Abstract:
Crude oil remains a vital energy source; nevertheless, its production faces increasing
challenges due to climate change concerns and stricter environmental regulations. Ensuring
its sustainable utilization requires prioritizing practices that minimize environmental
impact. Optimizing the performance of existing infrastructure, such as Sulfur Recovery
Units (SRUs), plays a crucial role in this endeavor. SRUs play a vital role in mitigating the
environmental footprint of oil processing by capturing and converting hazardous gases like
hydrogen sulfide (H2S) into elemental sulfur. However, achieving high Sulfur Recovery
Efficiency (SRE) conflicts with economic considerations, as optimal performance requires
precise control of process parameters. This research investigates the application of machine
learning algorithms to predict SRE and optimize process parameters in SRUs. An industrial
SRU model was simulated in Aspen HYSYS and validated with industrial data. This
simulated model was then used to generate diverse datasets by incorporating artificial
uncertainties of ±5% in key process parameters like air/gas flow rates, temperatures, and
Claus reactor inlet temperature. These datasets were used to train three machine learning
models: Gaussian Process Regression (GPR), Artificial Neural Network (ANN), and
Regression Trees (RT). The evaluation criteria for these models were R-squared (R²) and
Root Mean Squared Error (RMSE) values of the validation step. All three models achieved
high prediction accuracy, with R² values exceeding 0.97. Furthermore, the most accurate
models, GPR and ANN, were employed as surrogate models within the fitness function
evaluation of two optimization frameworks: a Genetic Algorithm (GA) and a Particle
Swarm Optimization (PSO) approach.
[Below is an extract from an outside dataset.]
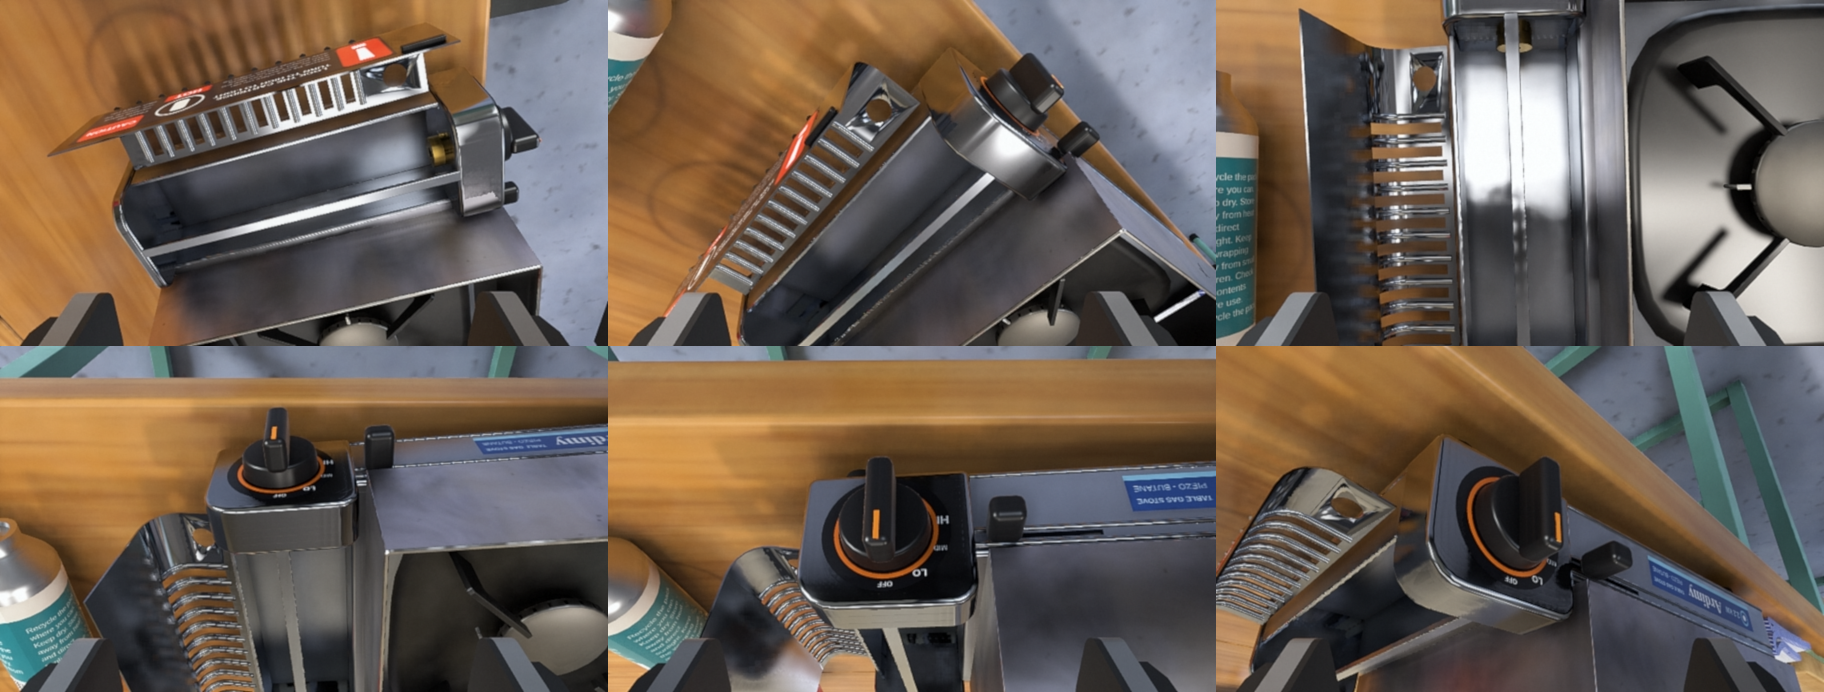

Both algorithms demonstrated effectiveness, but
PSO exhibited marginally superior performance in optimizing the process parameters. This
proposed methodology, utilizing surrogate-based optimization, establishes a platform for
practical implementation at the plant level. It paves the way for the realization of Industry
4.0 principles within the refinery sector by enabling the optimization of existing
infrastructure for improved sustainability and environmental performance.